BRAD WOLVERTON: One of the things, one of the main themes you write about, is the exploitation of black athletes. And there's obviously a lot of racial tensions now on college campuses. How could colleges do sort of a better job of confronting racism and particularly helping black athletes get a lot more meaningful education?
MARY WILLINGHAM: Yeah, I mean it's sad in this country. No, racism is alive and well. I truly believe that and certainly in North Carolina, we've got some serious problems. Were so afraid. We're afraid to even have these conversations. I'm hopeful that this next generation, this generation of students now and after will be more open to having the conversation. But the bottom line is, that we have a group of people in this country, black males, who are not getting the public education that we promised them, K12, and they're not part of our economy either. So we really need to focus there, and spend some time trying to figure out how we can make intentional changes with that particular problem. And it starts all the way back in kindergarten.
BRAD WOLVERTON: So if you were in an athletic department right now, worked in academic services somewhere, and you saw some bad stuff going on, what would you do? What advice would you give to people who see things like you saw?

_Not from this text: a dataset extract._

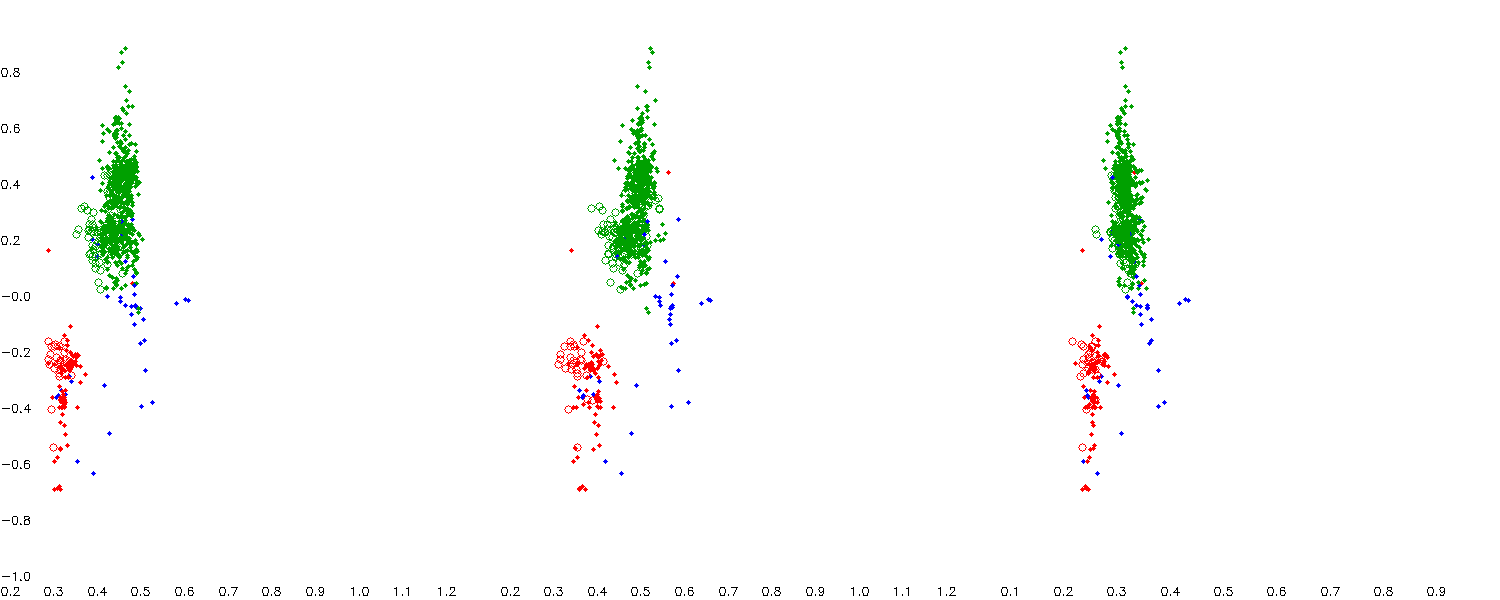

MARY WILLINGHAM: Well, I mean, I would first go and report the problems to my boss and to the athletic director, and try to get in touch with the provost or the chancellor and let them know. And remind them of the North Carolina case, and how it really should have been handled right away from the very beginning in 2010. And we wouldn't be sitting here having this conversation now if it had been handled that way.
And if that doesn't work, I'd say make sure that you get evidence, because we need the facts. We need full disclosure and transparency, and the only way to get that is from looking at the transcripts and you can de-identify them. I've never identified a student. We didn't do it in our book Cheated, and I didn't do it during all the time that I've been speaking out. There's no reason to do that. Everything can be de-identified, and we can see what's really happening when we look at the transcripts.
BRAD WOLVERTON: You spent a lot of time here in Washington in recent months, what's next for you?
MARY WILLINGHAM: Well, I have a literacy program that I'd like to get back to. I'd like to be able to do a platform, an online platform, that reaches back to fourth, fifth grade middle schoolers who are playing sport, and that's most kids that are playing sport at that age, and try to see if we can bring up some basic reading and writing skills to help these young people get prepared for a real education, the real education that they deserve.
There's also a potential for the President's Commission. I'm working with the Drake Group still. There's another group of faculty now, Care, that have gotten together. Jay Smith, my co-author and I are also always writing on our blog and talking about what we think could potentially happen. We'd both like to visit universities and colleges across the campus and share the information that we write about in Cheated. And it's possible that we have a movie deal, and that'd be very exciting. So just make so many more people have access to this story so that the conversation can continue to grow.
BRAD WOLVERTON: Thanks for joining us today, Mary.
MARY WILLINGHAM: Thanks for having me.